Sì, perché appena Francesco si è mostrato al mondo, non si è celebrato solo il ritorno del Pontefice: si è festeggiato anche il “fallimento di un ex paparazzo con velleità da veggente”, scrivono. Meme ovunque, storie, reel, commenti. Su Instagram, TikTok, Twitter: chiunque aveva da dire qualcosa sul fatto che Corona “aveva sbagliato”. Che aveva “toppato”. Che, insomma, “stavolta gli è andata male”. Ed è su questo che si è concentrata l’attenzione dell’opinione pubblica. Non sulla salute del Papa, ma sull’ego ferito di Corona.

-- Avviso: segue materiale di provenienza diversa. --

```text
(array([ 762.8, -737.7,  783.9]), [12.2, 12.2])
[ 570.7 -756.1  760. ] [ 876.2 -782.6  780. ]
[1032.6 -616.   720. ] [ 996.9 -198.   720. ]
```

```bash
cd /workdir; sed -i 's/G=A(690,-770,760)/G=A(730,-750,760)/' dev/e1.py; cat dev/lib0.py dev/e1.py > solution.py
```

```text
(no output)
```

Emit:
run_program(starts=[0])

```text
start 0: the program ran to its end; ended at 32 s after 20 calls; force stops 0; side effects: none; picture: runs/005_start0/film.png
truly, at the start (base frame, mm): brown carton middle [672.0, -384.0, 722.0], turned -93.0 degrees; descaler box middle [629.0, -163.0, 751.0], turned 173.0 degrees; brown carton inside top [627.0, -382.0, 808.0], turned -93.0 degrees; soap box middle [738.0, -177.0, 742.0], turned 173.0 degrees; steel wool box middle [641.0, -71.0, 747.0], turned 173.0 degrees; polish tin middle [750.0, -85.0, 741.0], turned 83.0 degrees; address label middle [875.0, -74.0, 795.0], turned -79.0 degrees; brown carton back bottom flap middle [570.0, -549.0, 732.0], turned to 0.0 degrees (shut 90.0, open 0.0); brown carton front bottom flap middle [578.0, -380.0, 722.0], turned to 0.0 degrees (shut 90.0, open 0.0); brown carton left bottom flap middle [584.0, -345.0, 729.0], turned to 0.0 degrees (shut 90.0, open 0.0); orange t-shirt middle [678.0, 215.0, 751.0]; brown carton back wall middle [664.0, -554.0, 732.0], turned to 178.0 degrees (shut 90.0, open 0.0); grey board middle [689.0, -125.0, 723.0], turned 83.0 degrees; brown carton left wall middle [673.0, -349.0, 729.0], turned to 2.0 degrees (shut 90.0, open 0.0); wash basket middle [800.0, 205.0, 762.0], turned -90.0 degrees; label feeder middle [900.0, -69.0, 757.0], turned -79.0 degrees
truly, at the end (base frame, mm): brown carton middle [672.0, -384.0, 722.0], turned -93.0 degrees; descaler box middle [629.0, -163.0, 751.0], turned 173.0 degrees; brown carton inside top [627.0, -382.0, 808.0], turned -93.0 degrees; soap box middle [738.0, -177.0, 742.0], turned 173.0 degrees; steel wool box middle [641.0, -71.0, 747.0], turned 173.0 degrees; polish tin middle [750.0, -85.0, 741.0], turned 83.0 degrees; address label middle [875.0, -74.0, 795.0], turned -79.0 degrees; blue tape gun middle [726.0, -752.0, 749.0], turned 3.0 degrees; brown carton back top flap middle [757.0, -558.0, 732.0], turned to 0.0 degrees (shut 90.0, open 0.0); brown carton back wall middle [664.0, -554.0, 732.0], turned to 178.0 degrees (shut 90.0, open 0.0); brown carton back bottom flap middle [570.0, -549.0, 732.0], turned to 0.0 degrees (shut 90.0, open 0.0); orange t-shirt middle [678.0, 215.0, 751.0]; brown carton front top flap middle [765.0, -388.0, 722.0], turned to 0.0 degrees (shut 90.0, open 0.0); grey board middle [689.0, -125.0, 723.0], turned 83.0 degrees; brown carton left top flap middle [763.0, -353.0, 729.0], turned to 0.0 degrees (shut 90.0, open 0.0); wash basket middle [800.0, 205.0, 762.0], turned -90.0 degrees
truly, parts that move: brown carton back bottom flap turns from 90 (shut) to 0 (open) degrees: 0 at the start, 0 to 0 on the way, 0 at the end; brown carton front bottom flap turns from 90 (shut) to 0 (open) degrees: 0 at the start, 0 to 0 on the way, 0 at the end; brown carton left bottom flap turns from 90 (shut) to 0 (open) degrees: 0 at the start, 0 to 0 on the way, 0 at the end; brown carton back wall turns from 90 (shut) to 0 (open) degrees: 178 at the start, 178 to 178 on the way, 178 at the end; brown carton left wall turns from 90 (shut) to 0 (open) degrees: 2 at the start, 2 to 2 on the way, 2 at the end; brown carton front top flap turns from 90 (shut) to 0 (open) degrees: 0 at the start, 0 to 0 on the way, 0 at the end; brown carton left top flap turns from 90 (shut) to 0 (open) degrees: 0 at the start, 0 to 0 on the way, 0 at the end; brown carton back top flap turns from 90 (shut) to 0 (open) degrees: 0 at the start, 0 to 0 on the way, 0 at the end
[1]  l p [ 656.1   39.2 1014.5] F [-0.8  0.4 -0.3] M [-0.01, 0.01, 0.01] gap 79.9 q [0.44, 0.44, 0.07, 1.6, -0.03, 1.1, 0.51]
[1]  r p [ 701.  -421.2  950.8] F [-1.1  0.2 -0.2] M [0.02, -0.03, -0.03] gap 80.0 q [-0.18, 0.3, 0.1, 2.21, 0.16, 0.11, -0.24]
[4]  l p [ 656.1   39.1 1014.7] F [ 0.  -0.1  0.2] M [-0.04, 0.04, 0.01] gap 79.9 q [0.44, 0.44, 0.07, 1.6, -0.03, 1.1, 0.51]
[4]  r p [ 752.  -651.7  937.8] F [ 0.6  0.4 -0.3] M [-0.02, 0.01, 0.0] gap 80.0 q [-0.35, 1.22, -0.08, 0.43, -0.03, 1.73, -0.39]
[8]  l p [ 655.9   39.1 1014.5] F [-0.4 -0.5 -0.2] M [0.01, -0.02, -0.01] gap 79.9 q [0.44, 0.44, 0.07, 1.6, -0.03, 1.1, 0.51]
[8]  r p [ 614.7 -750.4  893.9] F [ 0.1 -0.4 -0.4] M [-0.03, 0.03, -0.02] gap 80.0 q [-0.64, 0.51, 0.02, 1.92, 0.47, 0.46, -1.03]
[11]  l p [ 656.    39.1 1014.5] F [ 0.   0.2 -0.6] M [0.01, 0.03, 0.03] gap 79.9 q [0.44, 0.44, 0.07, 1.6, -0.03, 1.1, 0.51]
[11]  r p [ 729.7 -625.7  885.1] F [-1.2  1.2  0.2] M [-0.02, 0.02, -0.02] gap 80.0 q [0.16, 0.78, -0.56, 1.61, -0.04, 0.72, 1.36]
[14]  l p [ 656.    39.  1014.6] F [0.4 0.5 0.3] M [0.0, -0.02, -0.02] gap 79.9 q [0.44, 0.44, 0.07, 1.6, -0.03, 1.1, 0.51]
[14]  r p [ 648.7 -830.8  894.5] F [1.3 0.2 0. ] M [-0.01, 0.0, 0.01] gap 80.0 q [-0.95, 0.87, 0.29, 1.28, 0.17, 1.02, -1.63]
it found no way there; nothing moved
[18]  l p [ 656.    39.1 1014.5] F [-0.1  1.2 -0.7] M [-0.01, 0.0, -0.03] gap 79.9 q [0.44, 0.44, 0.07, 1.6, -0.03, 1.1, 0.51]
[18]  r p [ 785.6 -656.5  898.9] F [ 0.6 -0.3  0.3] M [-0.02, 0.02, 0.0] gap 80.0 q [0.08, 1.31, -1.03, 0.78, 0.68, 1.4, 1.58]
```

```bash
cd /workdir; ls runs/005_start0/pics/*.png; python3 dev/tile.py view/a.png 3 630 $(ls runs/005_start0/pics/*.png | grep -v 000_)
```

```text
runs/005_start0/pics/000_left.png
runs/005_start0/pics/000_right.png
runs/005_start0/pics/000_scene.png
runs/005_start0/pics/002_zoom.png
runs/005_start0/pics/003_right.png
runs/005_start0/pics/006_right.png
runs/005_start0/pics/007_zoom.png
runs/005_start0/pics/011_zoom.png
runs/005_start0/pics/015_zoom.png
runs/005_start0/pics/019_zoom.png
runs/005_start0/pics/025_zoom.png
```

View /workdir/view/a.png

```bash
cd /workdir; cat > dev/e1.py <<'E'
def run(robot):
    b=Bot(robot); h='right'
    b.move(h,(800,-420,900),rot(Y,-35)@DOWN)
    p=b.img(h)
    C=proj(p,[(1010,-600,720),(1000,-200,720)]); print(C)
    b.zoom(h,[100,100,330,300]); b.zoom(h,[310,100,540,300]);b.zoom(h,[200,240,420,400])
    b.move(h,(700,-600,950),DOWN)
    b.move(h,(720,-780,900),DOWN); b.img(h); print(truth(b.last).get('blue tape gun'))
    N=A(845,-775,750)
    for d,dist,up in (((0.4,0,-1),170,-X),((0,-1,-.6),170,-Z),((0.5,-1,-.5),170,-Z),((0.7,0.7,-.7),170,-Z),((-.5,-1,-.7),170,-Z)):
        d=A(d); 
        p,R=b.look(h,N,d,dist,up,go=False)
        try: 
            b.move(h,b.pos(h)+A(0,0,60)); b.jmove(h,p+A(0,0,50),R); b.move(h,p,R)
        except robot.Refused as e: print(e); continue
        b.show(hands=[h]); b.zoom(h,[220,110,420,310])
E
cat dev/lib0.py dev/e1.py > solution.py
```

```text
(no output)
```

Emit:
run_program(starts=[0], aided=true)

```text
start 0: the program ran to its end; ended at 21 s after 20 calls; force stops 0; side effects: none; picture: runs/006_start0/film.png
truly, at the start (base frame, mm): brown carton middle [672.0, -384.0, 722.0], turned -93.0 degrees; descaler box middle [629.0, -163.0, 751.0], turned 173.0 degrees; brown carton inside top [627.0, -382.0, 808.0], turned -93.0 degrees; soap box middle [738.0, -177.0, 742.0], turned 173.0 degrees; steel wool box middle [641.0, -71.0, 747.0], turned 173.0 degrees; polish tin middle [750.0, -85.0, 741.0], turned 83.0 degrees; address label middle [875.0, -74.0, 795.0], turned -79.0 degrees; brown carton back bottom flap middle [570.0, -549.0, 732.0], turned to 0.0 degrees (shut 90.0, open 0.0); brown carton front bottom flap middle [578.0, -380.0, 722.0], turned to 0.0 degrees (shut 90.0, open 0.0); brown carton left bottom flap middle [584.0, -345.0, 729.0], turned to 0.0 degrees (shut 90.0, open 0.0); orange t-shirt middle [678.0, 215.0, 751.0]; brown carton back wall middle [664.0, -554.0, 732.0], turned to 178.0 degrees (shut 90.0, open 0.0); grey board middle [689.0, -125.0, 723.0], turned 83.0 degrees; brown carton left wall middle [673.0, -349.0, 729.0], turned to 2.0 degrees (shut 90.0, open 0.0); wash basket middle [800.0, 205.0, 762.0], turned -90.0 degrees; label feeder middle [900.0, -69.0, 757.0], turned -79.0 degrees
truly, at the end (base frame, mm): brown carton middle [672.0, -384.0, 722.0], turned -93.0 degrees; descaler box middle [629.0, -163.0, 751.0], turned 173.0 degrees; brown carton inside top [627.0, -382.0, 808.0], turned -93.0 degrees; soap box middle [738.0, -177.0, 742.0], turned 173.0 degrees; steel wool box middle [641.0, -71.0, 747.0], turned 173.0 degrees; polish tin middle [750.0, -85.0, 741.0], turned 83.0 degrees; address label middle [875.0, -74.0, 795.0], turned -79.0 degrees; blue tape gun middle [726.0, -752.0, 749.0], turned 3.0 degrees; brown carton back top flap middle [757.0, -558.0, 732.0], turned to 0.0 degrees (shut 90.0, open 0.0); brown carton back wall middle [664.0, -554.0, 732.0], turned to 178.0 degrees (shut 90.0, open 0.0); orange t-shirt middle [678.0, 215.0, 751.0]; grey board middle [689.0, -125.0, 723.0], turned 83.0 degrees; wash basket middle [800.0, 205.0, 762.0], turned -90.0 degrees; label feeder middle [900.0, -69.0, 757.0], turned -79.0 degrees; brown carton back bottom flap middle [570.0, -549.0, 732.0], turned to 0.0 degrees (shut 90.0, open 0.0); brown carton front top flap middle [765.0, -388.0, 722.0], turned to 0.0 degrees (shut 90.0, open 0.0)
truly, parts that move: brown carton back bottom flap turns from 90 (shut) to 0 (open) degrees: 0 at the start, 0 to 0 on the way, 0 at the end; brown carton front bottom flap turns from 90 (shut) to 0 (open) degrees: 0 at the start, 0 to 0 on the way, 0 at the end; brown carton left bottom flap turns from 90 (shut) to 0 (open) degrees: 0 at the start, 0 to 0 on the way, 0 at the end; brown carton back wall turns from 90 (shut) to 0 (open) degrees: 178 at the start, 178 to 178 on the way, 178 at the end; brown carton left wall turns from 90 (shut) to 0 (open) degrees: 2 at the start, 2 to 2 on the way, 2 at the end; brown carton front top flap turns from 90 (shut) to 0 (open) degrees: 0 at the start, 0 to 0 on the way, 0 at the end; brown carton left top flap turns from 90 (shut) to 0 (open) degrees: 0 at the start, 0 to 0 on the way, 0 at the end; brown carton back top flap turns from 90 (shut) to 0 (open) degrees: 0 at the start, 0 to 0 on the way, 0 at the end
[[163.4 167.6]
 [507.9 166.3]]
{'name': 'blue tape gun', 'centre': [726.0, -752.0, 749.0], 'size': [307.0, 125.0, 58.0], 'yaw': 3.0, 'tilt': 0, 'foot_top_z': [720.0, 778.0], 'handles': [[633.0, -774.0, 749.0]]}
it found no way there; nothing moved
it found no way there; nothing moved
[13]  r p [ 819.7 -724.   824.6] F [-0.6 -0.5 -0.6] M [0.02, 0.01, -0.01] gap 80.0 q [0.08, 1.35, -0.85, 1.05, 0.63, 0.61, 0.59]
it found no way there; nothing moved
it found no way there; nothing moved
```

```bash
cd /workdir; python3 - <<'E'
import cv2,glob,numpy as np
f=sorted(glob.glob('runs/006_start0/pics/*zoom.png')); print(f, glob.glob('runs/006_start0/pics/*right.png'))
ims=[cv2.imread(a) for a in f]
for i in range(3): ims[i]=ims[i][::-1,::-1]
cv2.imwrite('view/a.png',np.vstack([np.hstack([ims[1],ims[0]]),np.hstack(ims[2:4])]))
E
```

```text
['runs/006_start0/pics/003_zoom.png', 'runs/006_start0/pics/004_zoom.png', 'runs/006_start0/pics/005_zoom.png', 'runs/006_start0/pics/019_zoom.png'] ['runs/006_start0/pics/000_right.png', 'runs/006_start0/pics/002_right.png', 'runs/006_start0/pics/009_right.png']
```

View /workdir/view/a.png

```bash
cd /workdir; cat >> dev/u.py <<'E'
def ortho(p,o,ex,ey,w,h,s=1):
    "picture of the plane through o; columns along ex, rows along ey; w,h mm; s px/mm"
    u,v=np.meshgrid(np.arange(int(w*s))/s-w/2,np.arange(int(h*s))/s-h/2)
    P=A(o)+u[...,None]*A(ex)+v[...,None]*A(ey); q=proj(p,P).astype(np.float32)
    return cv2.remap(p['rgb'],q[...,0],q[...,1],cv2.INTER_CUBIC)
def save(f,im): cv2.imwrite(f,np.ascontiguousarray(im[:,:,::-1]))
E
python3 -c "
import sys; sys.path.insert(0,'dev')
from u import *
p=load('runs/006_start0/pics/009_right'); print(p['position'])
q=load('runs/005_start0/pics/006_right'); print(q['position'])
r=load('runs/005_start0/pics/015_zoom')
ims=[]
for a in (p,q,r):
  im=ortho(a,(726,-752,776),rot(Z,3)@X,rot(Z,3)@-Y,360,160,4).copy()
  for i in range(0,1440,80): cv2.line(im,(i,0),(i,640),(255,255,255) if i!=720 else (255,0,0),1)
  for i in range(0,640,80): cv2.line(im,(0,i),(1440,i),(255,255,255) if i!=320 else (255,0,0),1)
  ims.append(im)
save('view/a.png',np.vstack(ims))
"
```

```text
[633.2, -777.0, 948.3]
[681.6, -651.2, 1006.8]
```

Anche se nessuno ha capito che in questo modo il suo ego non solo non viene intaccato, ma cresce. Cresce perché si è reso conto di essere il vero protagonista di una giornata che nessuno sarebbe riuscito a macchiare. Ha distolto l’attenzione anche qui, e la colpa, scusate, ma è di chi glielo ha concesso. Perché c’è qualcosa di profondamente distorto in tutto questo. Anche firme autorevoli del giornalismo italiano si sono prese il tempo di commentare il fatto che Corona no, questa volta non ci avesse preso. Come se quello fosse il vero centro del racconto. Come se lui fosse il protagonista morale della giornata.

Il Papa? Per alcuni quasi un dettaglio di contesto. Ed è qui che scatta la domanda: ma se anche nei giorni in cui il Papa torna a farsi vedere dopo essere stato dato per morto il protagonista resta Fabrizio Corona, allora che Paese siamo? Siamo davvero un Paese che si lamenta del “troppo spazio al criminale”, ma poi dedica proprio a quel criminale, ogni volta, il proprio tempo e il proprio seguito, i propri riflettori? La risposta è una sola ed è inquietante: Corona fa più hype del Vaticano. Fa più engagement della Chiesa. Fa più rumore di un Pontefice che per trentasette giorni ha lottato tra la vita e la morte. E che oggi, invece di essere semplicemente accolto come simbolo di resilienza, è diventato lo sfondo di una faida digitale in cui il vero bersaglio è Corona. E allora sì, il ritorno del Papa è una buona notizia. Ma il modo in cui l’abbiamo raccontato, vissuto, condiviso, è l’ennesima prova che siamo un Paese che si nutre di contraddizioni. Dove anche una “resurrezione” può finire in secondo piano, se non regala abbastanza like. Forse un ricovero (coatto) servirebbe a tutti, nessuno escluso, per cogliere, finalmente, il significato della parola “priorità”.